Abelian subgroup of a group of order $2002$
If $\,n_p=\,$ number of Sylow p-subgroups of $\,G\,$ , then $\,n_{13}=1=n_{11}\,$, thus letting $\,Q_p\,$ be a Sylow p-sbgp., we have that $$Q_{11}\,,\,Q_{13}\triangleleft G\Longrightarrow Q_{11}Q_{13}\triangleleft G\Longrightarrow P:=Q_{11}Q_{13}Q_7\triangleleft G$$ the last one being a subgroup of order $\,7\cdot 11\cdot 13\,=1001$ in $\,G\,$.
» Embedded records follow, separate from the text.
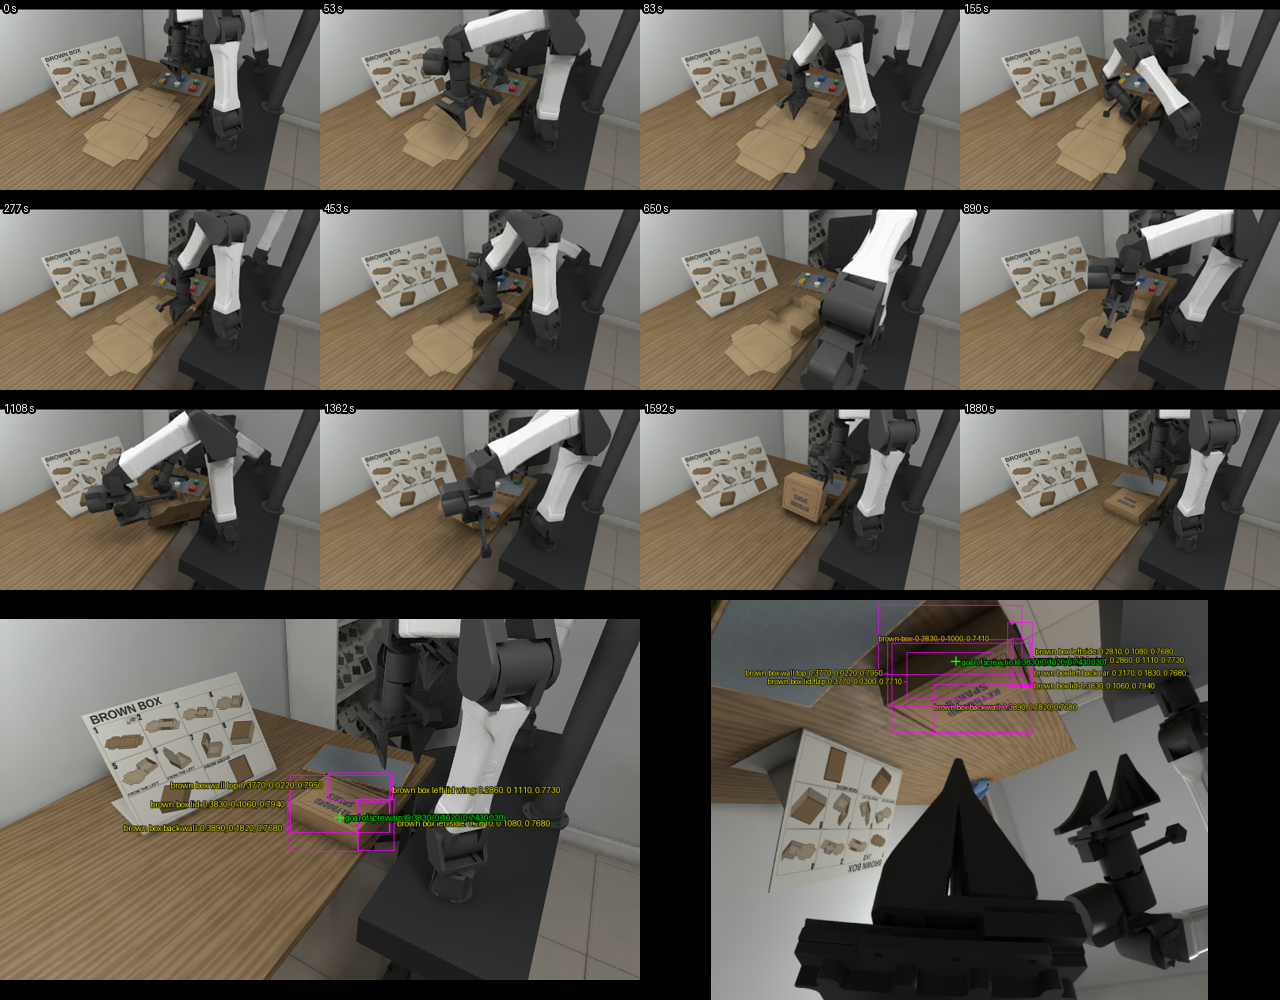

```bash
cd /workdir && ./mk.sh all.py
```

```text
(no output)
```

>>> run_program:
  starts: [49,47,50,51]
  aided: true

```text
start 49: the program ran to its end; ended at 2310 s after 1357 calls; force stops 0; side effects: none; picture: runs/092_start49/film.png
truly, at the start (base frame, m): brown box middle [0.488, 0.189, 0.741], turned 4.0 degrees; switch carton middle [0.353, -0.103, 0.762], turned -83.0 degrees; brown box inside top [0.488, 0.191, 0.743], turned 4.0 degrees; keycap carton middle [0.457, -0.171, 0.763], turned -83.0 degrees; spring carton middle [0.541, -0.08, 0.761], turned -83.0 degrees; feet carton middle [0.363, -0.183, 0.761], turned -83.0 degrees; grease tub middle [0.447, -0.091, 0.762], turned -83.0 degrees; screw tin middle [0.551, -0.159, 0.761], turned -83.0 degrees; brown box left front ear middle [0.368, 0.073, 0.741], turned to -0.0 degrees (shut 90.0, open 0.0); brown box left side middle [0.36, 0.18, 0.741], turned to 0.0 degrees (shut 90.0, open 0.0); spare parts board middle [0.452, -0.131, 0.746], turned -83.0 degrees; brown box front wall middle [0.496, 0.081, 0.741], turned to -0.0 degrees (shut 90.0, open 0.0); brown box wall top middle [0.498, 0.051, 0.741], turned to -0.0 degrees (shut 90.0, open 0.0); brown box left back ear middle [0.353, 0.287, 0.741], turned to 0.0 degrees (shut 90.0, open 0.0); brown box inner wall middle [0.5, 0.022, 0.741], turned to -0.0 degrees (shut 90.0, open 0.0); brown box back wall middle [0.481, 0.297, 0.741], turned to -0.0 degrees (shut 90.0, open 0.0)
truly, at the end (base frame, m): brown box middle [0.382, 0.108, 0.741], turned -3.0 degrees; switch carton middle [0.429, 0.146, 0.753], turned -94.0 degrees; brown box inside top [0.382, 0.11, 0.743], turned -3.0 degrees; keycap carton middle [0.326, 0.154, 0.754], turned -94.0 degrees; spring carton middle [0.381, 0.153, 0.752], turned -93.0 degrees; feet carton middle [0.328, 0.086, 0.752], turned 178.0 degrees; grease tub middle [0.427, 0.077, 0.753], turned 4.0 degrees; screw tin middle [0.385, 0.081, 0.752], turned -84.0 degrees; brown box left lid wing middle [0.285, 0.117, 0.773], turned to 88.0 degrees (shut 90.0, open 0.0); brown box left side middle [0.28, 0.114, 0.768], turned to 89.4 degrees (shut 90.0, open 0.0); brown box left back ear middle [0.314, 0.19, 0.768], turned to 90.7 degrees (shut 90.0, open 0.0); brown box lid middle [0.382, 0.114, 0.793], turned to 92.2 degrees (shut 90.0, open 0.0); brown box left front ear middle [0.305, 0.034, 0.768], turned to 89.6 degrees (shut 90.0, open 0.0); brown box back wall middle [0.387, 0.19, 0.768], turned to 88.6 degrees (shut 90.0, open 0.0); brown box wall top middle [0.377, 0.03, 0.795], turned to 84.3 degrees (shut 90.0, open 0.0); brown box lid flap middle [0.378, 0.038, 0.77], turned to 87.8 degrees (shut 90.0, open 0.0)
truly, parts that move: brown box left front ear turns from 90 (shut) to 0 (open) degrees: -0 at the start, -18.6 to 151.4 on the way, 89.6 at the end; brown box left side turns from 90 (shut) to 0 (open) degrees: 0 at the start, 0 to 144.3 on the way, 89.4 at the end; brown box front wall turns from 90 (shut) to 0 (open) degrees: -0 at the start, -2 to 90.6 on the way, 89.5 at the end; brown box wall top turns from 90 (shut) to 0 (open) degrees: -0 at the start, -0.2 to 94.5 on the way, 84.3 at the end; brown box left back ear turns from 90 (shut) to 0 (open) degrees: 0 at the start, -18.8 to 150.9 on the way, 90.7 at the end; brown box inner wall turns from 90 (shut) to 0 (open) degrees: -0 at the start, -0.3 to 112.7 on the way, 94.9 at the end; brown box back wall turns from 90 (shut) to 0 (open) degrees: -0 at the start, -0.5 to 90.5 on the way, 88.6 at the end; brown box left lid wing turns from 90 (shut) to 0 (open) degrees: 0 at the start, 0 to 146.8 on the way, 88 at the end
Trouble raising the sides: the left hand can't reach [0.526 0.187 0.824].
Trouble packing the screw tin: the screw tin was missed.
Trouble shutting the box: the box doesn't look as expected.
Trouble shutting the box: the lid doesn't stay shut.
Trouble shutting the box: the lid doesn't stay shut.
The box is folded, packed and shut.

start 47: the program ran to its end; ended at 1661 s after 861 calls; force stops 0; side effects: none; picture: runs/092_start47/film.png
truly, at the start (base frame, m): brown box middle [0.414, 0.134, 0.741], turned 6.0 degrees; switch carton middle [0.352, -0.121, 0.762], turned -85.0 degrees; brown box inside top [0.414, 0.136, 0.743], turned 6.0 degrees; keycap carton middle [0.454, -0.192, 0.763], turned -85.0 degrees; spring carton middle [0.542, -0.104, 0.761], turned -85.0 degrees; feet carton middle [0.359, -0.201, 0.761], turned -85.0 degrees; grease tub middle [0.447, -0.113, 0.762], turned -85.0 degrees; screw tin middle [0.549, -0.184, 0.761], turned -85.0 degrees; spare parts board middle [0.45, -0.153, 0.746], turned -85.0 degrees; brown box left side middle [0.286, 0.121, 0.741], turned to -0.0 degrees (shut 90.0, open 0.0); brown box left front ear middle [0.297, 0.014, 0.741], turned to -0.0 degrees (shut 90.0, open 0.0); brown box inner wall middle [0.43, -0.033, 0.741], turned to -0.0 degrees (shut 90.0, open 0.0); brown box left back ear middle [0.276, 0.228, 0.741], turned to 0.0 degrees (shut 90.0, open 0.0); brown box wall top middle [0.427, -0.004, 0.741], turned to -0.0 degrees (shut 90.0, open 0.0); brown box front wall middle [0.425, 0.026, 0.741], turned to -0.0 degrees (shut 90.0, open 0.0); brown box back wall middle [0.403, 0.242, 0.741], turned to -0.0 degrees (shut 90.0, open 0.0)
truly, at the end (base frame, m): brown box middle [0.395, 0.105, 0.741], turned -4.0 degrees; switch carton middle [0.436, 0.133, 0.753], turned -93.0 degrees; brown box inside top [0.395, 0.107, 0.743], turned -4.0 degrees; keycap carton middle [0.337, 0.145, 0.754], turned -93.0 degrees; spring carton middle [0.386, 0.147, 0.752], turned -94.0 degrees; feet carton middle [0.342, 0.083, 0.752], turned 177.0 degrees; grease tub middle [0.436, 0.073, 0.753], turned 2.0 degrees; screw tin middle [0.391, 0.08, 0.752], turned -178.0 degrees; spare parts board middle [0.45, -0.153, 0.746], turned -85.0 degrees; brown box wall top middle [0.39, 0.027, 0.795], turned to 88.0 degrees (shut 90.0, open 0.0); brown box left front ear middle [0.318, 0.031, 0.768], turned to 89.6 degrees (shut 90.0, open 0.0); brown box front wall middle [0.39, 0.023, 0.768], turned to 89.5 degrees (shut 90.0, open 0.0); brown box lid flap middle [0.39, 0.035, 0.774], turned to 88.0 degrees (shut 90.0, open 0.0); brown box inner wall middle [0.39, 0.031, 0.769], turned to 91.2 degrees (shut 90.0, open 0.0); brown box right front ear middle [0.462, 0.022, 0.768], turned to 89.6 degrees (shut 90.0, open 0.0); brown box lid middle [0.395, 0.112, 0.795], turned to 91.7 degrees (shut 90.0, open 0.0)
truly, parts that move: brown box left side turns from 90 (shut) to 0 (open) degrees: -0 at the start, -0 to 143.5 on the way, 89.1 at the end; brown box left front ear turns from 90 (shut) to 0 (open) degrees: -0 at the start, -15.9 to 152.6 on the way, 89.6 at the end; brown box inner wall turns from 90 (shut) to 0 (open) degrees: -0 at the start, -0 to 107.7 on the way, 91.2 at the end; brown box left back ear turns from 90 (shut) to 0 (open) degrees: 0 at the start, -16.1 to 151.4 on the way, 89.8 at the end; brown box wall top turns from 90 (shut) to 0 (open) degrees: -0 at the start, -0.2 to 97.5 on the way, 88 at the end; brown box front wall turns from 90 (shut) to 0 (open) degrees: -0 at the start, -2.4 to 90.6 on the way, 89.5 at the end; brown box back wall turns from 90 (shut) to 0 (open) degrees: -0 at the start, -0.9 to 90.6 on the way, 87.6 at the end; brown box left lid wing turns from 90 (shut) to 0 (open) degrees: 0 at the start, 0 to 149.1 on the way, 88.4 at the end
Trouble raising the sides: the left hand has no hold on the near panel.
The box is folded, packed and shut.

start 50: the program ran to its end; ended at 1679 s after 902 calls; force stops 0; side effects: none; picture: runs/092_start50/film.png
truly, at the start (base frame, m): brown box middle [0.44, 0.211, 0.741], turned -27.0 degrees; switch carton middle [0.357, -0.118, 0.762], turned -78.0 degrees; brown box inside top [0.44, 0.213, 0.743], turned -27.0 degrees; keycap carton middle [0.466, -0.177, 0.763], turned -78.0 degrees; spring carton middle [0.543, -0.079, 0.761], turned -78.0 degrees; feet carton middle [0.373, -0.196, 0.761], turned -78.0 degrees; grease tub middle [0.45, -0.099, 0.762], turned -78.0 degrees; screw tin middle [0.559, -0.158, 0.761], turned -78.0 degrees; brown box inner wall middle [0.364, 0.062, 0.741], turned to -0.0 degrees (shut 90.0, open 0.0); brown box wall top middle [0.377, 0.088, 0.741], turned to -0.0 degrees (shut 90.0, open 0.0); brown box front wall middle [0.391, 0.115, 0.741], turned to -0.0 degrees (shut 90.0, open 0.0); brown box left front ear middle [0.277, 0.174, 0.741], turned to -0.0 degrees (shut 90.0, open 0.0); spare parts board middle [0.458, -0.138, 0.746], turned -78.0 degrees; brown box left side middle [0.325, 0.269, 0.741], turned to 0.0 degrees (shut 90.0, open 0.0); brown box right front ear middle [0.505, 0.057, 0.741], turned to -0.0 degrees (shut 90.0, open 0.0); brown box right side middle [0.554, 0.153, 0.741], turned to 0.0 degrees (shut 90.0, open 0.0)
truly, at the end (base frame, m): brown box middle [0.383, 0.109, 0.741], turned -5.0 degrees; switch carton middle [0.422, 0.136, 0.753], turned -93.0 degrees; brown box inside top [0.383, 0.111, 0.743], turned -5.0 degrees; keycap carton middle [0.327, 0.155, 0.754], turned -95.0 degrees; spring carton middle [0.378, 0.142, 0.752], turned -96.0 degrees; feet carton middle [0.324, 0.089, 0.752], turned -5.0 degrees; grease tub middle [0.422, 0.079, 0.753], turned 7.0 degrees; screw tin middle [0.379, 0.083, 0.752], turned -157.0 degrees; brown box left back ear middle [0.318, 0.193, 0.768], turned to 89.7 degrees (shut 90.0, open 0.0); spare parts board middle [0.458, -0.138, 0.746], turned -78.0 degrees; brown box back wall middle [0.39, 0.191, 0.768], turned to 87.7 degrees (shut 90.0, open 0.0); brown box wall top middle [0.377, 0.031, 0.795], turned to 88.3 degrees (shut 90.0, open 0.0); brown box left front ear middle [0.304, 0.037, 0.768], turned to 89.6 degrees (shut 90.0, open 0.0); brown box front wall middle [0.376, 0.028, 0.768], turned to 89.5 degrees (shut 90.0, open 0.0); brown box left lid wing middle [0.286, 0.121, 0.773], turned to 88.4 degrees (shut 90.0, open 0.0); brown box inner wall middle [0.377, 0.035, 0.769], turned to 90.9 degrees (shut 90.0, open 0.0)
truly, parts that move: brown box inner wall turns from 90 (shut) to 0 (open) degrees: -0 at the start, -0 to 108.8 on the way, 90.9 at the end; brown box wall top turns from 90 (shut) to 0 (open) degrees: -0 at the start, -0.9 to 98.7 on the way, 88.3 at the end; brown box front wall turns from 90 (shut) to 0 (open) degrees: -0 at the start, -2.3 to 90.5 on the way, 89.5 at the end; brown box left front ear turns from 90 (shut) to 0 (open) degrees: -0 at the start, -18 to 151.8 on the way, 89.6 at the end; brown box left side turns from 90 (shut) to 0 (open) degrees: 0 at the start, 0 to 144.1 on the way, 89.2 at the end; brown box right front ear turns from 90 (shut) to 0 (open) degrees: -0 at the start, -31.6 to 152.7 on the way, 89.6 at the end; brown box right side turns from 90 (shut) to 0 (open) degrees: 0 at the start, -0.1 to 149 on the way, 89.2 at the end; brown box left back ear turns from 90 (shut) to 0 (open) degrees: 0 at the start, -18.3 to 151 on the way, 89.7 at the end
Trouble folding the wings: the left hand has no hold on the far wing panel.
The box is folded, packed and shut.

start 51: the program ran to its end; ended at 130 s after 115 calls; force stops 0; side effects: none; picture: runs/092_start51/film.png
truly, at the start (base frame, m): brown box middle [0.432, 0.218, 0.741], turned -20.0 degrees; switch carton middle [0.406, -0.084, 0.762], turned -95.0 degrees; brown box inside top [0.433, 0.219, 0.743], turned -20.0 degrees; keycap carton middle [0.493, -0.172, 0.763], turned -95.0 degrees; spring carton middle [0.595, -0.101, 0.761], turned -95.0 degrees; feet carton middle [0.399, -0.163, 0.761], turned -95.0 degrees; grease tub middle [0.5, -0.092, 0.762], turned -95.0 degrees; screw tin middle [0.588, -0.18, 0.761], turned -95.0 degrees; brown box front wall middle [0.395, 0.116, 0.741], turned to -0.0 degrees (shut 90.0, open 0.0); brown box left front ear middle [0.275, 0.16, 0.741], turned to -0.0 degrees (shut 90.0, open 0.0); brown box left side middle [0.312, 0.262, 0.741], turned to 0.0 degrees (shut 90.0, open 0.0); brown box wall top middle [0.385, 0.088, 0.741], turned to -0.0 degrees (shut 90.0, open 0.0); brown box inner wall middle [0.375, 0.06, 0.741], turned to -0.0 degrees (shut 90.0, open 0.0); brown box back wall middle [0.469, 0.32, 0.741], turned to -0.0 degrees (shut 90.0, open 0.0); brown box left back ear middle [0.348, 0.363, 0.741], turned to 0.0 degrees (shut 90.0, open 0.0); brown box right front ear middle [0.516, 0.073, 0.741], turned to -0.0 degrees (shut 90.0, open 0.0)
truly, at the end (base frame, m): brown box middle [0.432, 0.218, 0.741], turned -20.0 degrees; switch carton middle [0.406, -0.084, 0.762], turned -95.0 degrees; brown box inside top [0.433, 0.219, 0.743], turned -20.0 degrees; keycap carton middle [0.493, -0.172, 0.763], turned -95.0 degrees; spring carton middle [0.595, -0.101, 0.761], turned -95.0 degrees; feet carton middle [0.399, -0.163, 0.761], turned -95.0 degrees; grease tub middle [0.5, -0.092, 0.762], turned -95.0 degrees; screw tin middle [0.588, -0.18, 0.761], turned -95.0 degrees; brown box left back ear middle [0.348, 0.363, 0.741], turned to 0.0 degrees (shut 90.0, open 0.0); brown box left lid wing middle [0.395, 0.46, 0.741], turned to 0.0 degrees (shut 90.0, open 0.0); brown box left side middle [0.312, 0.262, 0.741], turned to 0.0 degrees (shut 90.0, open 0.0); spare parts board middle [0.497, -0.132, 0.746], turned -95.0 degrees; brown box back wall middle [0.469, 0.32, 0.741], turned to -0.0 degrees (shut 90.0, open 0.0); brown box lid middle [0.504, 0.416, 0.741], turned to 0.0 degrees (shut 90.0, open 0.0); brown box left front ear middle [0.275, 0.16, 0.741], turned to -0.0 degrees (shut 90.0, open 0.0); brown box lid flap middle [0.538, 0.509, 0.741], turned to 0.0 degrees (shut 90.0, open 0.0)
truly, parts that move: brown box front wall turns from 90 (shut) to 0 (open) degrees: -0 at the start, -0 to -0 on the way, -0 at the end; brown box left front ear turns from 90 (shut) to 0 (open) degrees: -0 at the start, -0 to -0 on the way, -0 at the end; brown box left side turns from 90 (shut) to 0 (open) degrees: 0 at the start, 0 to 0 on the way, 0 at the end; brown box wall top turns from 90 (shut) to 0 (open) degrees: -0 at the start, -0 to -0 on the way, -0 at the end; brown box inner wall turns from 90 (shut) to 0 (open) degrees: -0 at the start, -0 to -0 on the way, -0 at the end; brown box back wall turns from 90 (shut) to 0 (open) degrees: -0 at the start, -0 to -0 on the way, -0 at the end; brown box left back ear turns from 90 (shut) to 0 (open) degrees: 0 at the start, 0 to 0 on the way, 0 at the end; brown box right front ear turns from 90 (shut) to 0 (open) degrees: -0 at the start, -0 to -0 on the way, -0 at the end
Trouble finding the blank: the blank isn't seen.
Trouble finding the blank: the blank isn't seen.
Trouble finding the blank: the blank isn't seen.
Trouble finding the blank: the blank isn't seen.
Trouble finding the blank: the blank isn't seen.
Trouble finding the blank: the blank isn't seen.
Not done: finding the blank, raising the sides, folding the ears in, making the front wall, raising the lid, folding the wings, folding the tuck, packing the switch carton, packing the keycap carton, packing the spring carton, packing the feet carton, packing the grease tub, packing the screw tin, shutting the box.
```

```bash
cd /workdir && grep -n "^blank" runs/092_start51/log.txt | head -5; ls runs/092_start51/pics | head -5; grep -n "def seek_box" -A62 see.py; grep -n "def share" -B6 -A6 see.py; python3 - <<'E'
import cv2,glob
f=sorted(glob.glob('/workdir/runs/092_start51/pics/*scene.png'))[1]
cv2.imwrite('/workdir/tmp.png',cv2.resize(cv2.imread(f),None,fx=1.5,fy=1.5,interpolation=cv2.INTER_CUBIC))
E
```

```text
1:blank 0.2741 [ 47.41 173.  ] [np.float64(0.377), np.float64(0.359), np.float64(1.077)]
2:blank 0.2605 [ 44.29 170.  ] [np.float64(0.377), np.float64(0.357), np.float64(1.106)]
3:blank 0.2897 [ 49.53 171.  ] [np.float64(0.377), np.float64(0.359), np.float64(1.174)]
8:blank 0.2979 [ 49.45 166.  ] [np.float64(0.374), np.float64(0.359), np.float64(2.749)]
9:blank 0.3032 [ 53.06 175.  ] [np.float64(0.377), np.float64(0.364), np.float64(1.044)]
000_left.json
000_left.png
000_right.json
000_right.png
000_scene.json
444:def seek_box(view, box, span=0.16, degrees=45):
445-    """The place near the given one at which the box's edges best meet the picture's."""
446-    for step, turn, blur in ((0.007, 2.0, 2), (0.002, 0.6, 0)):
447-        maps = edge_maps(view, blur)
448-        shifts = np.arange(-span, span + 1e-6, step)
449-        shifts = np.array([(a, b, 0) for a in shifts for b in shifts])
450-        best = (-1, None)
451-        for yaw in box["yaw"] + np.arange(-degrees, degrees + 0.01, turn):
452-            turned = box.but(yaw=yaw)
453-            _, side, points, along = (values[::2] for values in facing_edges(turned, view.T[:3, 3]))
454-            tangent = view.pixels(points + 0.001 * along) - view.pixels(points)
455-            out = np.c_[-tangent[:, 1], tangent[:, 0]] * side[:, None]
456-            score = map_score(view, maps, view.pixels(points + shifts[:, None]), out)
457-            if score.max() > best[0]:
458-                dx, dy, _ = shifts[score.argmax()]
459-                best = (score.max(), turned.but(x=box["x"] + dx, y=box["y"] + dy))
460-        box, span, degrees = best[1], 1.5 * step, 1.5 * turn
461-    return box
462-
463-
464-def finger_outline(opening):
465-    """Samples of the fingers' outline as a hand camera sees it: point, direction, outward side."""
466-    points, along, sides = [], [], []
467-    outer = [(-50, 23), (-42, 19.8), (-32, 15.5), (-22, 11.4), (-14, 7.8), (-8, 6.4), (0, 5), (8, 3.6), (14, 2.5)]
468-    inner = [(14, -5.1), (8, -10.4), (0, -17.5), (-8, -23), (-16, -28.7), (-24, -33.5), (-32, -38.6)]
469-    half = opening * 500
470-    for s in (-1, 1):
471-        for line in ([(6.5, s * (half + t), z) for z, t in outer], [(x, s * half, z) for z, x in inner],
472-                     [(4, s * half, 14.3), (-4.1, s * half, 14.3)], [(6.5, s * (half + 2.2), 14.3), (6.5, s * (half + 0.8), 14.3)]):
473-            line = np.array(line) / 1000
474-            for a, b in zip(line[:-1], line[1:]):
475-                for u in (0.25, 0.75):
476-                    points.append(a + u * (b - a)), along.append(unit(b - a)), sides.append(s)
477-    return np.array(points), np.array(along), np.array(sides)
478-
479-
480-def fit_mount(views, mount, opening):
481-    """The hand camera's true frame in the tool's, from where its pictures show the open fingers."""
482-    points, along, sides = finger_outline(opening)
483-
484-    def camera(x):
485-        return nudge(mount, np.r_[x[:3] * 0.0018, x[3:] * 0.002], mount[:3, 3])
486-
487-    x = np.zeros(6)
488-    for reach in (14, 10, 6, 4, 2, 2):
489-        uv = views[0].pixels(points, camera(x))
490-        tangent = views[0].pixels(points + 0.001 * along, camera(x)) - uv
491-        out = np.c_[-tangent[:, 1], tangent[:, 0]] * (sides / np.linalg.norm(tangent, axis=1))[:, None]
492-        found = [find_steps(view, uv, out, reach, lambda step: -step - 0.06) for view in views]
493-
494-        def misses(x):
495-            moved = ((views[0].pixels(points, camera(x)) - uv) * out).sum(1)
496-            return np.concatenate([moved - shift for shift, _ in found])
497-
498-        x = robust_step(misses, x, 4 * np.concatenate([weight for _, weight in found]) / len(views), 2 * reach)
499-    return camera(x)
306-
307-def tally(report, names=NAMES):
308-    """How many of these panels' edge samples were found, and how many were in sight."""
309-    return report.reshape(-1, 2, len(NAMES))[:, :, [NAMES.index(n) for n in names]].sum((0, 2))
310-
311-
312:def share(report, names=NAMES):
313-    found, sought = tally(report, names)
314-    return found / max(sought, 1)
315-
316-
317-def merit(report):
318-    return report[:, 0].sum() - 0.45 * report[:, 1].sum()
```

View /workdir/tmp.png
Abelianity follows from the fact that the only group of order $\,1001\,$ is the cyclic one, as $\,P\cong C_{11}\times C_{13}\times C_7\,\,,\,\,C_m:=\,$ the cyclic group of order $\,m\,$
Added: Please note the comment by Jack Schmidt below for an alternative approach: by the Schur-Zassenhaus theorem, if we have $\,N\triangleleft G\,$ s.t. $\,\left(|N|,\left|G/N\right|\right)=1\,$ then $\,G\cong\,N\rtimes G/N\,$ .
In our case, take $\,N:=Q_{11}\,$ and apply the above, then take $\,G/N\,\,,\,\left|G/N\right|=2\cdot 7\cdot 13=182\,$ , which has a unique Sylow 7-subgroup, which we know is $\,\,\,\overline Q_7=Q_7N/N\,$ , and again apply the S-Z theorem to obtain $$G/N\cong \overline Q_7\rtimes \left(G/N\right)/\overline Q_7$$ with $\,\,\left(G/N\right)/\overline Q_7\cong G/Q_7Q_{11}\,\,$ , and so on.
Note that we can directly apply Sylow theorems to deduce that $\,\,G/Q_7Q_{11}\,$ has a unique Sylow 13-sbgp. which we cannot do, at least directly or easily, with the original group using only Sylow theorems, which is what Jack writes there.